Childe Morgan Page 18
“I wish you could have ridden with us, earlier,” Vera said, coming to embrace her. “I doubt your daughter would have approved, however.” She smiled as she glanced down at Alyce’s rounded belly, then nodded dismissal to her maid. “Thank you, Bairbre. You may go now.”
As they drew apart, both of them laughing companionably, Alyce took one of Vera’s hands and led her closer to the window.
“Vera, you really must look at this,” she said, her casual tone for the benefit of the retiring maid as she directed her sister’s gaze toward the garden below. “I fear that my son has been an exceedingly poor influence on yours. Our maids will be appalled when they learn how dirty three noble children have managed to get in less than half an hour.”

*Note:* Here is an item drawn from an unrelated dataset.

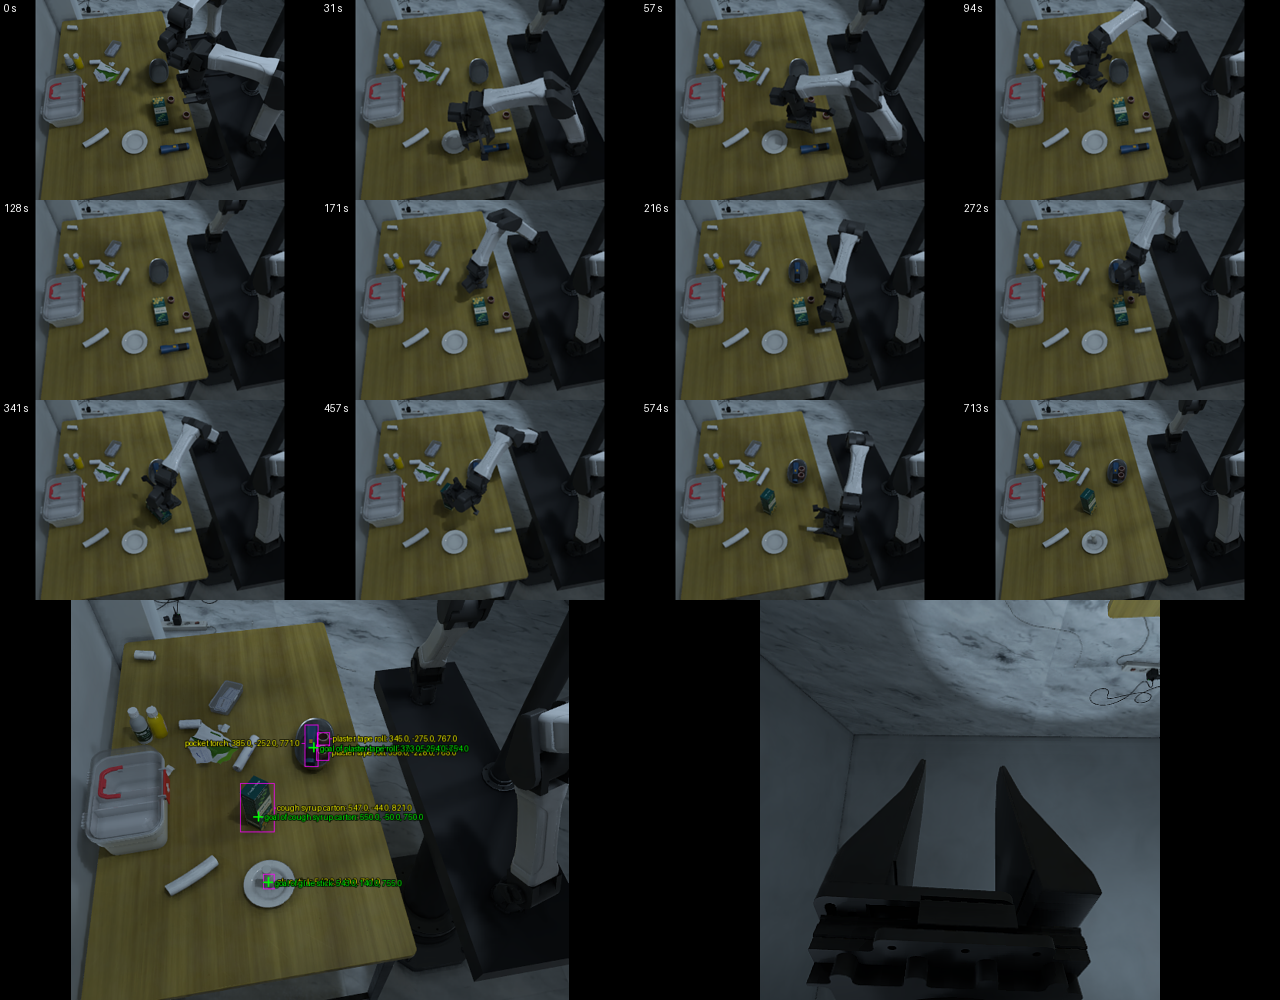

Vera laughed and moved back into the room to perch on a stool where she could survey her sister’s weaving. Alyce had been working on the background of a hunting scene showing Castle Culdi high on its hill, with a band of horsemen galloping across the fields in the foreground, bright banners flying. Somehow, she had managed to convey a sense of foggy mystery, as though the riders floated across an early-morning meadow. Vera ran an appreciative finger across the tightly woven threads as Alyce sat down beside her.
“How ever do you manage to get this effect?”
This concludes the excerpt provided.